| 3:40 pm on Aug 21, 2004 (gmt 0)|
Dear dog lover
"The Cat doesn`t count!"
Tut Tut or should I say whoooof whoooof - cat lovers unite - lets put this cat hater in his place!
| 4:28 pm on Aug 21, 2004 (gmt 0)|
I vote for 2 dogs.
First of all, the workload involved in going from one dog to two isn't that great a leap.
Second, dogs are pack animals and do well when they have a family (including you) - another dog will be a great source of comfort and friendship for your first dog.
Third, in my personal experience, my first dog was WAY happier once he had a buddy.

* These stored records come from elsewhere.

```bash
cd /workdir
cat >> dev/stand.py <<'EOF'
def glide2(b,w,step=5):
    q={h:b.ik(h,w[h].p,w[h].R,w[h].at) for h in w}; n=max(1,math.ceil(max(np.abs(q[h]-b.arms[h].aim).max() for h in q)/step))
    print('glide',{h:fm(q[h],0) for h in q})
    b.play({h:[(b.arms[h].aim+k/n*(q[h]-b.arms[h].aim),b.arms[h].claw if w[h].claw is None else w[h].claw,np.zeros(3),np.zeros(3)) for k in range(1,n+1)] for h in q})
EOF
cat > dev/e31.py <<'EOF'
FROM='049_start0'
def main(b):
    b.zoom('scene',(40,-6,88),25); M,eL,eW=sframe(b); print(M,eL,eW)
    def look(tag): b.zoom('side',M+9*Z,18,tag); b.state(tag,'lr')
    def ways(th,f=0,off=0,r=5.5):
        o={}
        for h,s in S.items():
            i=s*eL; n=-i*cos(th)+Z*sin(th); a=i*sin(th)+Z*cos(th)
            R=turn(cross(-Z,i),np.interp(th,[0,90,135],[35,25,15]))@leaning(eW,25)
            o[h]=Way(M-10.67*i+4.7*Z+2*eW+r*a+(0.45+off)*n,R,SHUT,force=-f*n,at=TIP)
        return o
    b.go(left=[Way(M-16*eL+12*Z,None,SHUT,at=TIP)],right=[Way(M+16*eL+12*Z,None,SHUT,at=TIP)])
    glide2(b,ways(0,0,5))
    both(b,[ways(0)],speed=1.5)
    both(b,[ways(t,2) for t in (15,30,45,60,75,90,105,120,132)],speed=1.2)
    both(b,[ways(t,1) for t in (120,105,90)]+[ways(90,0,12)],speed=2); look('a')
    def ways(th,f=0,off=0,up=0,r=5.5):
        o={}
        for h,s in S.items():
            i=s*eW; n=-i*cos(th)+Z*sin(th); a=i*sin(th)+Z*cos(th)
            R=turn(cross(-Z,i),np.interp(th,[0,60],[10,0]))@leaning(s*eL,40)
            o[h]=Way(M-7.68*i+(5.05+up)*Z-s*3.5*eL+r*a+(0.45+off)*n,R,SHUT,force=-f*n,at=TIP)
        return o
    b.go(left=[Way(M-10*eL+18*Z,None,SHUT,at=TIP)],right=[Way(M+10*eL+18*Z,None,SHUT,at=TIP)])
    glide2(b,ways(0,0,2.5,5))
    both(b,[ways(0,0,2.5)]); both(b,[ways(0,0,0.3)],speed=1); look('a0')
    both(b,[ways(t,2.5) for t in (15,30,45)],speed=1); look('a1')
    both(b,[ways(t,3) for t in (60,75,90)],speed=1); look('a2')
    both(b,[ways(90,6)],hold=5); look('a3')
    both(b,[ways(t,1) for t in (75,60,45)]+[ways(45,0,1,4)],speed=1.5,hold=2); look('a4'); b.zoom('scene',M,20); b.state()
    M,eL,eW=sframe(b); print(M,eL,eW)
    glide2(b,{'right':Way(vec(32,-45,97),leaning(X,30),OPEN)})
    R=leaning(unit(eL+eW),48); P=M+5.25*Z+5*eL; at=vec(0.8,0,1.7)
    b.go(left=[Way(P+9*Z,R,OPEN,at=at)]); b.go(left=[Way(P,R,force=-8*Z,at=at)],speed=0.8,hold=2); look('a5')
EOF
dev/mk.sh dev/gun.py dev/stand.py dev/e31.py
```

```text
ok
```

| 11:28 pm on Aug 21, 2004 (gmt 0)|
Let's consider the cat here. Adult cats are quite happy adopting a puppy (and BTW adult dogs are quite happy adopting a kitten). But two puppuies? I'm not so sure it could cope.
HughMingus, you're not the only one in the household that should be considered.
| 11:47 pm on Aug 21, 2004 (gmt 0)|
We have two dogs and I don't know what they would do without each other. They are best friends.
| 12:19 am on Aug 22, 2004 (gmt 0)|
Do you have childrens?
| 12:58 am on Aug 22, 2004 (gmt 0)|
I'd go to the animal shelter and find a calm, housebroken adult dog who's used to cats. That way, the cat won't be so overwhelmed, neither will you (training two puppies at once is no small feat), and the older dog will actually help by 1.) setting a good example for the puppy, and 2.) giving the puppy something other than the cat to pay attention to.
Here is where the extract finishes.